A moitié plein

Des esprits étroits pourraient parfois concevoir quelque aigreur à l’écoute de certains raisonnements à gauche, faute de goûter l’humour sous-jacent qui en fait le sel. Lorsque le ciel se couvre, que les évènements de la vie portent au pessimisme, il arrive même aux plus épanouis d’entre nous d’imaginer, un court instant, qu’on les prend pour ce qu’ils ne sont pas.

Vanitas vanitatis, dit l’Ecclésiaste.

A la fin, c’est toujours la mort qui gagne, dit Churchill.

Entretenir sa faculté à s’insurger, de peur de vieillir, sur des broutilles, ne gâche-t-il pas, in fine, notre court passage ici-bas ?

Comme le disait ce con d’Ungaretti, un jour qu’il voulait me remonter le moral,

« On est là comme Sur les arbres Les feuilles, D’automne »

Ce sont mes camarades blogueurs qui m’ont fourni deux occasions de sourire, figure que, à Ungaretti ne plaise, une feuille d’automne exécute avec bien moins de grâce que je ne le fais.

Ainsi de Sindelaar, qui rapporte cette réponse d’un jeune et amical cheminot sur la question du service minimum :

« un service garanti existe déjà. La SNCF doit payer des pénalités si un certain pourcentage de trains n’est pas assuré dans la journée »

Comme Sindelaar le relève fort bien, cette phrase, et l’idée qui la soutient, sont magnifiques. En l’occurrence, rien n’est donc garanti. Le payeur n’est pas le cheminot gréviste mais la SNCF dont le contribuable viendra obligeamment combler le trou ultérieurement. Et ce système fait de la menace de grève une arme encore plus dissuasive contre la SNCF. Bref, amis, si tant est que les jours de grève à la SNCF diminuent, c’est probablement parce que la SNCF cède plus vite qu’avant…

Ainsi de Verel, qui relevait hier l’attachement viscéral aux principes de notre démocratie de ce jeune collectionneur injustement emprisonné au lendemain de l’élection de Nicolas Sarkozy et dont Libération publia la correspondance sur un blog durant son incarcération.

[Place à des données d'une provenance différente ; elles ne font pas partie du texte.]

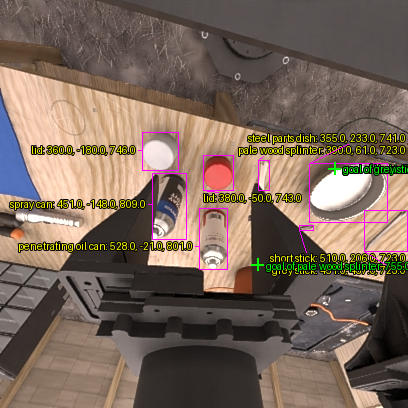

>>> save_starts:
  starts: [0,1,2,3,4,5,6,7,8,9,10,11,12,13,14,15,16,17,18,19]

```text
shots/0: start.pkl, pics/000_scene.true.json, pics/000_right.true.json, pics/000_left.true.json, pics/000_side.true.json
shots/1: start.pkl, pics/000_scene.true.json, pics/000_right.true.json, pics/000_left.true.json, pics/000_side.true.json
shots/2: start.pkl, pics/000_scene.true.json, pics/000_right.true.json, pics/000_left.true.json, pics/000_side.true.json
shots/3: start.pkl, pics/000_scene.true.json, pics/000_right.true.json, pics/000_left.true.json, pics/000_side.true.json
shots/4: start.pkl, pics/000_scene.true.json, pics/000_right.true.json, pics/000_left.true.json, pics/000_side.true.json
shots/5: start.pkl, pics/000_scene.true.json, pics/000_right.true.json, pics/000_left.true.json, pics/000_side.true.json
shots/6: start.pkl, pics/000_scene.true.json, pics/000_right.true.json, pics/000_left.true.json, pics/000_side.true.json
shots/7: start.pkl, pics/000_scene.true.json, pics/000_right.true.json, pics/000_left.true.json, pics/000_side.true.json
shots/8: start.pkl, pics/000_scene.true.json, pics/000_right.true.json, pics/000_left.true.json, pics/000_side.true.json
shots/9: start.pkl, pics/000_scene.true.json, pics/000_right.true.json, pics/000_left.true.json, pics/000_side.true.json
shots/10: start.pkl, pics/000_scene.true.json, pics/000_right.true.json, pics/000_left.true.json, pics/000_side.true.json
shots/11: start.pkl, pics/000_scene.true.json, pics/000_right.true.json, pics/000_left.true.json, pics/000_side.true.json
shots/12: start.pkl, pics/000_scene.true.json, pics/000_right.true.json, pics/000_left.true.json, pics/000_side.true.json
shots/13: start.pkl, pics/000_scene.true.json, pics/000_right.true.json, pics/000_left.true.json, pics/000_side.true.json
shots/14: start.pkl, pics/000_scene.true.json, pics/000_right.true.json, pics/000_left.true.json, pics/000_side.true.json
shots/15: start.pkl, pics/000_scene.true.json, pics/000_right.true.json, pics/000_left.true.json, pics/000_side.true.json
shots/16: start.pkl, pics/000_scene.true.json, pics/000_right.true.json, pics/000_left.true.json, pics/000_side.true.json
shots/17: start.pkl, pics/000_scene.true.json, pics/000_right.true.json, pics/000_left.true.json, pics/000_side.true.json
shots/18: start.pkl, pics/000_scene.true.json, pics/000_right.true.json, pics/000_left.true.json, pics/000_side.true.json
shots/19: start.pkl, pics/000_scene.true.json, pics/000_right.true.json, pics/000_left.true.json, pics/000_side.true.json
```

Souvenez-vous : ce jeune homme a été interpellé après deux heures de violents affrontements avec la police. Comme l’explique pourtant excellemment le site LCR-Rouge, il est « pourtant innocent ». Sa compagne témoigne :

« Romain habite à deux pas de la place de la Bastille. Déçu du résultat de l’élection, il décide de s’y rendre et il y retrouve quatre de ses amis. La manifestation dégénère, il y a des tirs de grenades lacrymogènes et Romain, asthmatique, cherche à rentrer chez lui au plus tôt. Il a la mauvaise idée de ramasser un pavé pour sa collection – cela peut paraître étrange, mais c’est son truc, et il en a plusieurs chez lui (un pavé du Paris-Roubaix, entre autres). »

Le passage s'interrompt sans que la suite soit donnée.